Migration To Main Board By SMEs Exchange



The SME can migrate to the main board of the exchange on the condition that certain conditions are met. After the SME platform migrated to the main board, SMEs had better rechecked their shares and were offered returns to investors. In this article, we will discuss the relevant provisions of the SEBI (LODR) Regulations 2015, SEBI (ICDR) Regulations, 2018, and the Companies Act 2013, regarding migration from SME platforms to the main board of the issuer.


A minimum of 1.00 lakh investment is required on the SME platform, while there is no such limit on the main board. Overall, all these companies have given very good returns on both platforms. Further, as there is no investment mechanism to require investment of Rs 1 lakh or more in the main board on SME platforms and this has encouraged and attracted small investors towards SME companies. After migration, small investors have turned to these companies because they are more in the news.

SEBI (ICDR) Regulations, 2018

Certainly, you will be aware of the fact that a company which is unable to meet the conditions laid down under Chapter II of SEBI (ICDR) Regulations 2018, will be required to list its equity shares on the main board for listing its shares. Can achieve The provisions given under Chap IX of the SEBI (ICDR) ICDR Regulations, 2018.


Further, if the company wishes to list its equity shares in the main board, it may do so as per SEBI Regulations (Listing and Disclosure Requirements) Regulations, 2015..

SEBI (LEDR) Regulations, 2015

The company issuing face value of equity shares of more than Rs 10 crore and up to Rs 25 crore can voluntarily go to the main board, provided the shareholders approval is obtained by passing a special resolution through postal ballot.


It may be noted that the special resolution will be considered valid only if the votes cast by non-promoters in favour of the resolution by non-promoters receive twice as many votes as the resolution.

Norms for Migration To Main Board By SMEs Exchange

The stock exchange has issued a migration policy and has specified certain norms for migration from SMEs to the main board. Any company paying more than 10 crore capital on the SME platform can apply to migrate to the main board provided:


  • The market capitalisation is a minimum of Rs 25 crore.

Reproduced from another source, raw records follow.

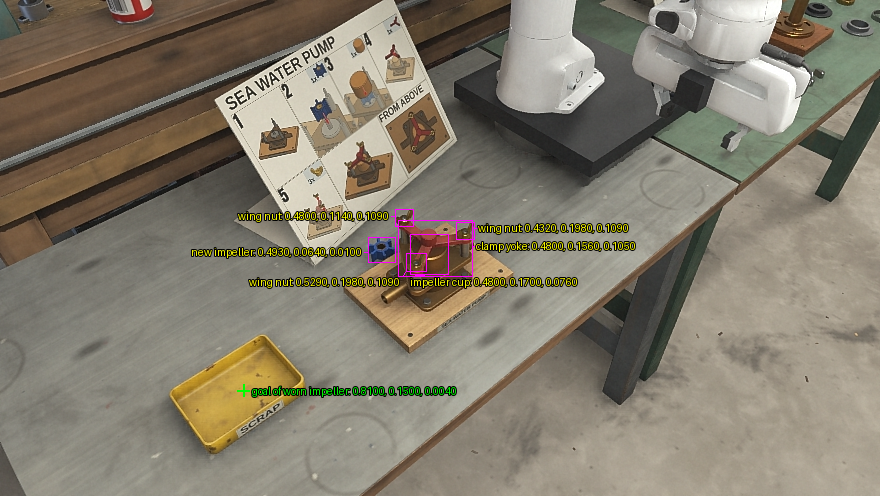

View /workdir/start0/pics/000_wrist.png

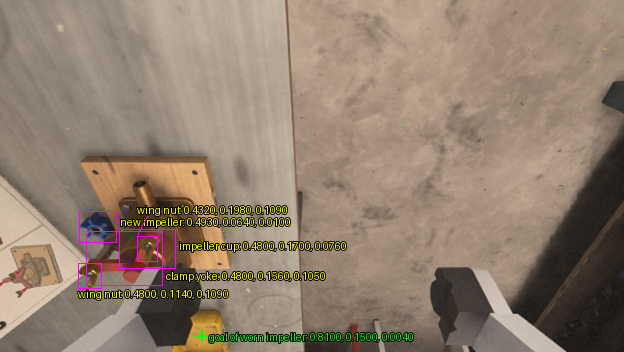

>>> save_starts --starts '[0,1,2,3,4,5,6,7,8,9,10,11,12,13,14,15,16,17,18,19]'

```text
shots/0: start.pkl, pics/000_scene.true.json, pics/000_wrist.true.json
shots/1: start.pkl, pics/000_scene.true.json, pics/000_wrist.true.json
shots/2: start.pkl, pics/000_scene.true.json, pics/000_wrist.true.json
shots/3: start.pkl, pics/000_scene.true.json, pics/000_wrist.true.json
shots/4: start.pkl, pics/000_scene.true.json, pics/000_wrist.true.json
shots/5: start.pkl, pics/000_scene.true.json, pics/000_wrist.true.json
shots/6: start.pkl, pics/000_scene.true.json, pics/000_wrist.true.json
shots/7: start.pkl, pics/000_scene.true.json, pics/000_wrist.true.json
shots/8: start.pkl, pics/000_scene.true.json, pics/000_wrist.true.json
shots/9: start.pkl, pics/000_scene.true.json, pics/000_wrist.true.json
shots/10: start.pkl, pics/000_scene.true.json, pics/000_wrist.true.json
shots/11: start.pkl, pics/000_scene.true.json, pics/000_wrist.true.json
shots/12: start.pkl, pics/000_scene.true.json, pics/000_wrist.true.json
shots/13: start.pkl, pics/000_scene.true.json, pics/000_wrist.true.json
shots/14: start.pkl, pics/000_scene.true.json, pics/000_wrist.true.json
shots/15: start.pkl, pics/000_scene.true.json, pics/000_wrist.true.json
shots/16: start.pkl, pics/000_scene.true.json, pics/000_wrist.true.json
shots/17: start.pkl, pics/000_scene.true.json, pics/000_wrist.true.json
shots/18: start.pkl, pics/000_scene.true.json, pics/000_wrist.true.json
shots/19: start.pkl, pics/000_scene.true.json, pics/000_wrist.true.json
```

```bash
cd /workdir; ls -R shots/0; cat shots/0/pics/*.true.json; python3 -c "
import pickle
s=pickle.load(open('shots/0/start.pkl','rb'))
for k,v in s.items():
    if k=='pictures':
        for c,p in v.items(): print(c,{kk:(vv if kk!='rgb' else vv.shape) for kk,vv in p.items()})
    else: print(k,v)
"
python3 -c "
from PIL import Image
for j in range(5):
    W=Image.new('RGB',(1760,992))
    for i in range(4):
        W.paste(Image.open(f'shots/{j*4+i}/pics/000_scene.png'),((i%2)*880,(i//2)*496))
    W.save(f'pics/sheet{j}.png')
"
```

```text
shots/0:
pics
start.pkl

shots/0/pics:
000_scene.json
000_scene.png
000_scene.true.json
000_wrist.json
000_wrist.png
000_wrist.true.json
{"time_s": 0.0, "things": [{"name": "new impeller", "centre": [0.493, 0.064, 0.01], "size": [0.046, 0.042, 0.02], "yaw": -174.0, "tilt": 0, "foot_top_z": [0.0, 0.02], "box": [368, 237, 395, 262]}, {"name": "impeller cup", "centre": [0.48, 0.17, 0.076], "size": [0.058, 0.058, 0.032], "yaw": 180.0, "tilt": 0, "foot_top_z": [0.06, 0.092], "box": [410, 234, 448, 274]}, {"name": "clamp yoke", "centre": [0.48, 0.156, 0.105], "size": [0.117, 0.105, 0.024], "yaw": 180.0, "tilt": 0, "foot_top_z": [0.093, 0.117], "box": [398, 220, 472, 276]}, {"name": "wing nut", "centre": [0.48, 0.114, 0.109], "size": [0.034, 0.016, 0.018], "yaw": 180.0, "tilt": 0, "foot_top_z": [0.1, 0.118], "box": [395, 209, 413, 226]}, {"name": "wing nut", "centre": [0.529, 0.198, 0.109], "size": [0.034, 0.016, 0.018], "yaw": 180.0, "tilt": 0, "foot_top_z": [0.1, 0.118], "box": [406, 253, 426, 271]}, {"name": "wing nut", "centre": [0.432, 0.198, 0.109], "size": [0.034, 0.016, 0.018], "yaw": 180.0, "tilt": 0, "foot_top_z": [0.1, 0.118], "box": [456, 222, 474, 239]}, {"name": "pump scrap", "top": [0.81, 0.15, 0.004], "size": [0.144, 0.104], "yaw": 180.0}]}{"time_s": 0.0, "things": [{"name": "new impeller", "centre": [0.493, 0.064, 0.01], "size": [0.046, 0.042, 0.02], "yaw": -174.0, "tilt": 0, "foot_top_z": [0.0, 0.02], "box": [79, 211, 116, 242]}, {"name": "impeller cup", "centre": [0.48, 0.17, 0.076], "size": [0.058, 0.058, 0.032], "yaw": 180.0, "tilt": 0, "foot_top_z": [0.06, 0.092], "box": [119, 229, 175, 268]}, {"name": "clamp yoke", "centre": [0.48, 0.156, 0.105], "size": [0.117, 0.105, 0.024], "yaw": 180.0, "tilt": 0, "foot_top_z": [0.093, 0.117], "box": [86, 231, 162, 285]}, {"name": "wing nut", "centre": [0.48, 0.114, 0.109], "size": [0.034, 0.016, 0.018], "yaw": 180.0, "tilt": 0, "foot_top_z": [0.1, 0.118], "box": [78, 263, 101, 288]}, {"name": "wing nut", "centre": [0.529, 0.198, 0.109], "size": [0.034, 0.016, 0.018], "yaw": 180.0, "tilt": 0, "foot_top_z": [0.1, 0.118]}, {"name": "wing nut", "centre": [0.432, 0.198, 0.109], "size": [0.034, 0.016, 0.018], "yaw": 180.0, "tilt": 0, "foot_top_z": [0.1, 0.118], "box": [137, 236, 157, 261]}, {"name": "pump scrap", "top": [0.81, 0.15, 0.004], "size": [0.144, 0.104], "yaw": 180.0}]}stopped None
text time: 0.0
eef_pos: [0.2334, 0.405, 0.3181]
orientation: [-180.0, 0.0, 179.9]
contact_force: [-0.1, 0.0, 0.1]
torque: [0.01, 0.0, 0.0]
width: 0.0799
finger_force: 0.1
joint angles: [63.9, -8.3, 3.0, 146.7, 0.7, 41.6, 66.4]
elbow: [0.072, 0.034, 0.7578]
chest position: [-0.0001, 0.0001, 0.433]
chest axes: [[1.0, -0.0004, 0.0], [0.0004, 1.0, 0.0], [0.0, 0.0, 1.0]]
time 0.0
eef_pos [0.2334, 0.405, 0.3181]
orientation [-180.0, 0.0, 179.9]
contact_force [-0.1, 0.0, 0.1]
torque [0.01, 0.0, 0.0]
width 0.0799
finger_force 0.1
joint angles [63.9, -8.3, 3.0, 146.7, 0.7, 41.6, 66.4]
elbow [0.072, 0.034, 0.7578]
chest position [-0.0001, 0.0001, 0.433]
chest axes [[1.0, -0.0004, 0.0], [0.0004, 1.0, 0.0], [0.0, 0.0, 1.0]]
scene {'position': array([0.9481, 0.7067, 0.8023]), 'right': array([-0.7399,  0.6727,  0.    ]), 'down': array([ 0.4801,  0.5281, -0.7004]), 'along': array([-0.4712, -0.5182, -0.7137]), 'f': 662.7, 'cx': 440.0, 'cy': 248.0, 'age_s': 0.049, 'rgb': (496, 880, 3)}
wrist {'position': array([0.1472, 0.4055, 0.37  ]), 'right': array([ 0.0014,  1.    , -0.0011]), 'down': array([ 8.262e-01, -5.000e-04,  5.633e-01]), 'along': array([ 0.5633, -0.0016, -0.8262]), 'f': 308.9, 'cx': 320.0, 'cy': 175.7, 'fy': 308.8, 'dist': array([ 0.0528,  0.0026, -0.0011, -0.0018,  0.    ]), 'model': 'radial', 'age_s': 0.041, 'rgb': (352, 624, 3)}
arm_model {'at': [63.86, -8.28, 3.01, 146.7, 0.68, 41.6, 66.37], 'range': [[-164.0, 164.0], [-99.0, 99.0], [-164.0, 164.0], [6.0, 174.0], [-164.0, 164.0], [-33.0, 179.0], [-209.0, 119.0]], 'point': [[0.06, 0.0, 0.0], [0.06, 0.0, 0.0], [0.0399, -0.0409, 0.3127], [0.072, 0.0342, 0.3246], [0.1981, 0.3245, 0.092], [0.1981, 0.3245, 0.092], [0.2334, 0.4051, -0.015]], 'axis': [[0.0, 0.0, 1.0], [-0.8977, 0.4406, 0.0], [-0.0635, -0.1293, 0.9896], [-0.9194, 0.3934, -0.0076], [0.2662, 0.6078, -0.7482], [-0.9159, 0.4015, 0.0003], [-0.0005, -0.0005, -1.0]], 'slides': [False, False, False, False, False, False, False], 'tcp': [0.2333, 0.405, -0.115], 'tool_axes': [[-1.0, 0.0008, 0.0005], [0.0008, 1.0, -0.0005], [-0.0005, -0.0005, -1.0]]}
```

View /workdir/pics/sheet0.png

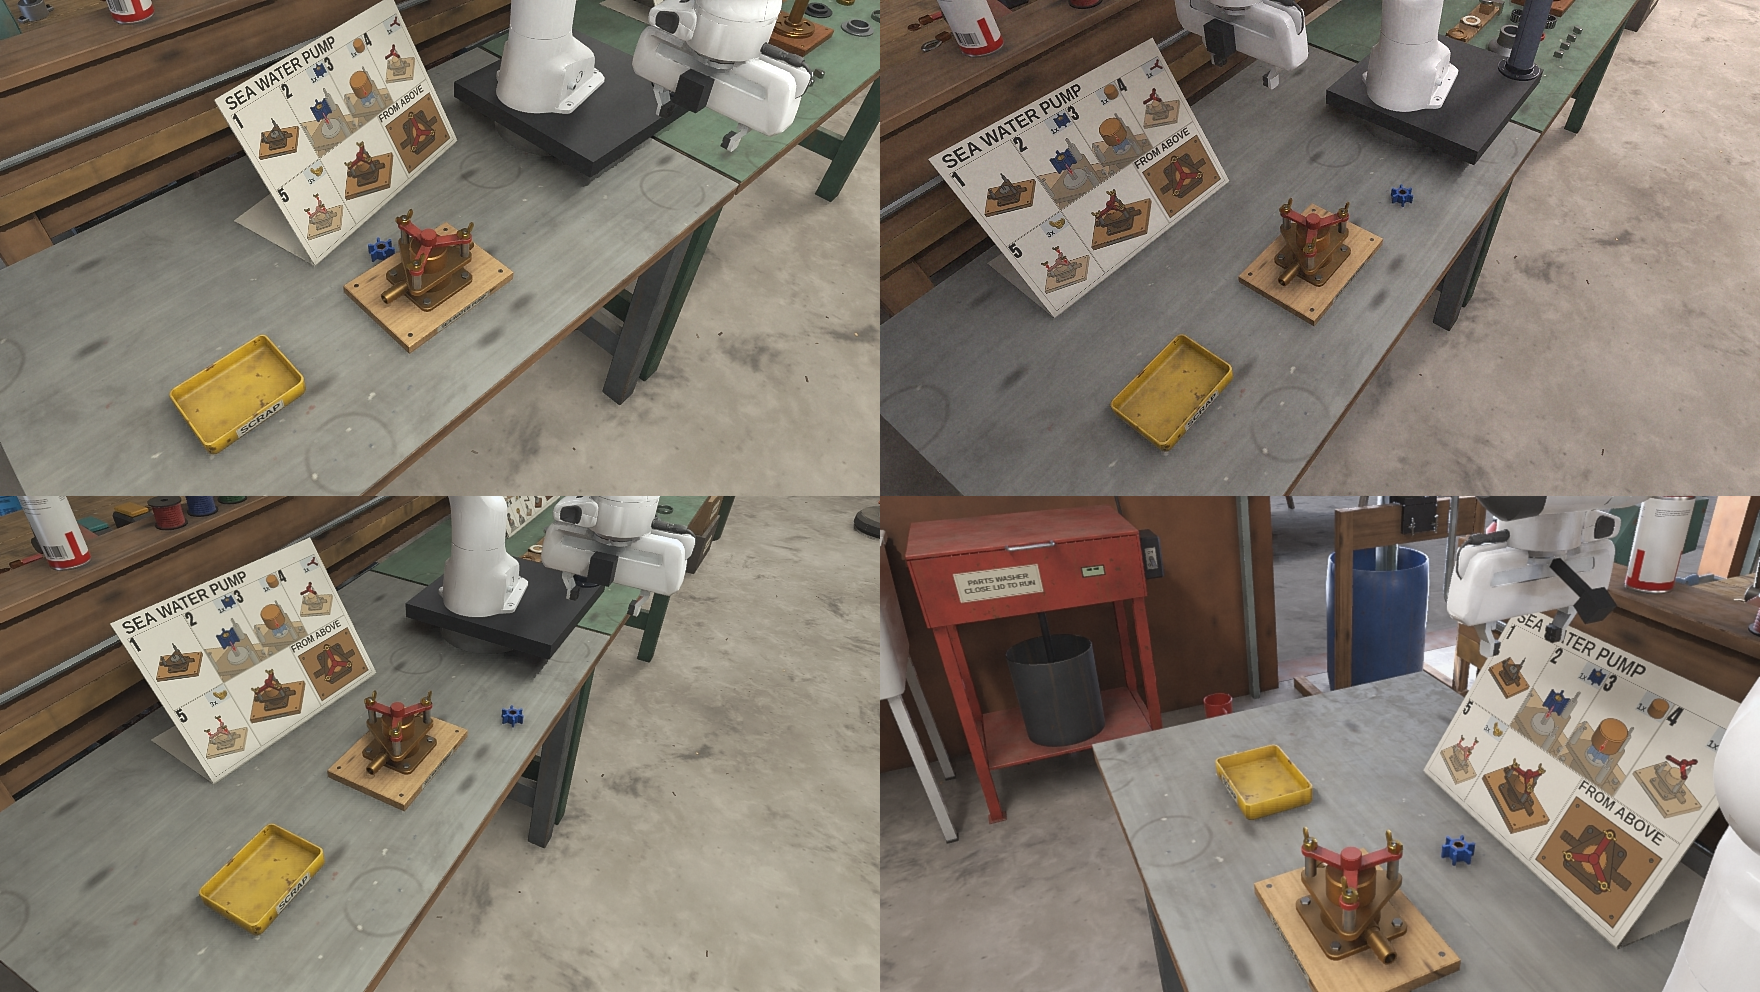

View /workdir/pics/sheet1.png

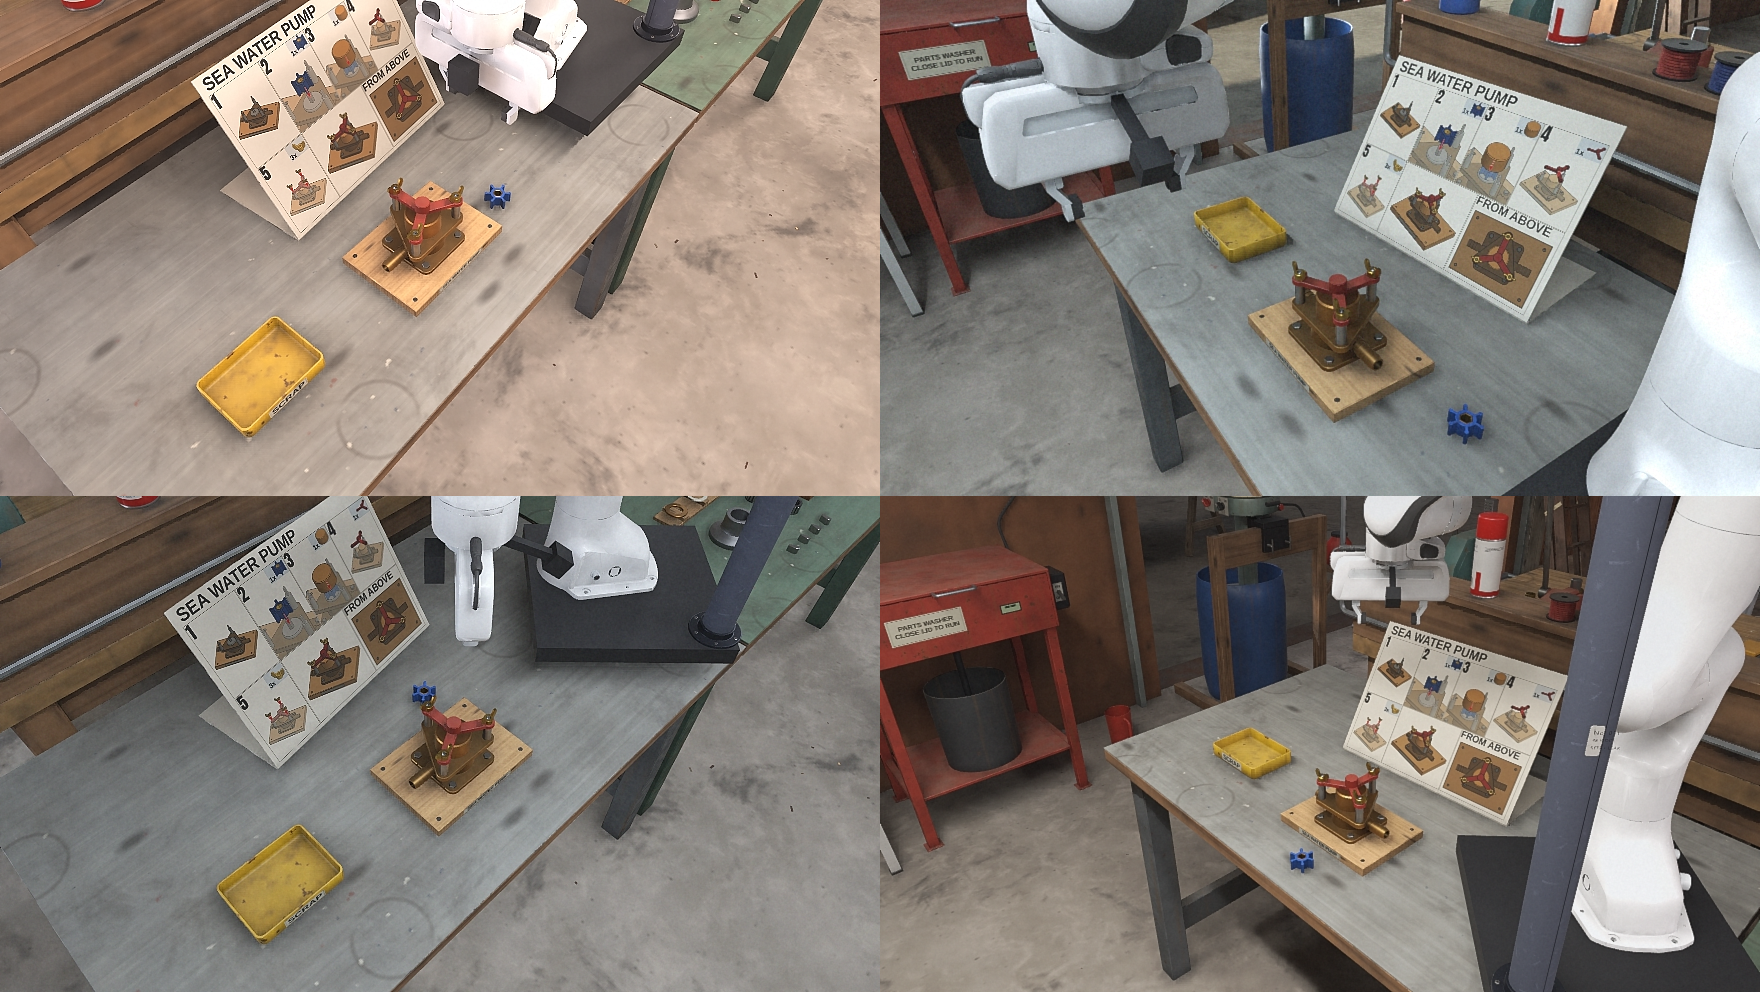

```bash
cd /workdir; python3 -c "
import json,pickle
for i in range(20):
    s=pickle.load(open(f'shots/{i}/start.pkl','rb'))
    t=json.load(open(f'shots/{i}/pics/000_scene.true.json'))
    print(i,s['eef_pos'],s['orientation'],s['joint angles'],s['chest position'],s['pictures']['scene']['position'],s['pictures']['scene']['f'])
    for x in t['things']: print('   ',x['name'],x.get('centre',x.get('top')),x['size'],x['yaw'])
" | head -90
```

  • A special resolution is passed at the annual general meeting, where at least two-thirds of the shareholders (other than the promoter shareholders) favour the stay.


  • On migrating the main board, the company is required to comply with SEBI (Listing Obligation and Disclosure Requirements) Regulations, 2015.


  • The company / director / promoter is not controversial by SEBI.


  • The applicant should be listed on the SME platform for a minimum period of 2 years.


  • No disciplinary action should be taken by other stock exchanges and regulatory authorities in the last three years. No material, regulatory or disciplinary action should be taken against the applicant company by the stock exchange or regulatory authority in the last three years. No material, regulatory or disciplinary action should be taken by the Stock Exchange or Regulatory Authority in the last one year in relation to promoters / promoters of promoter / companies, group companies, promoters / companies, promoters / companies.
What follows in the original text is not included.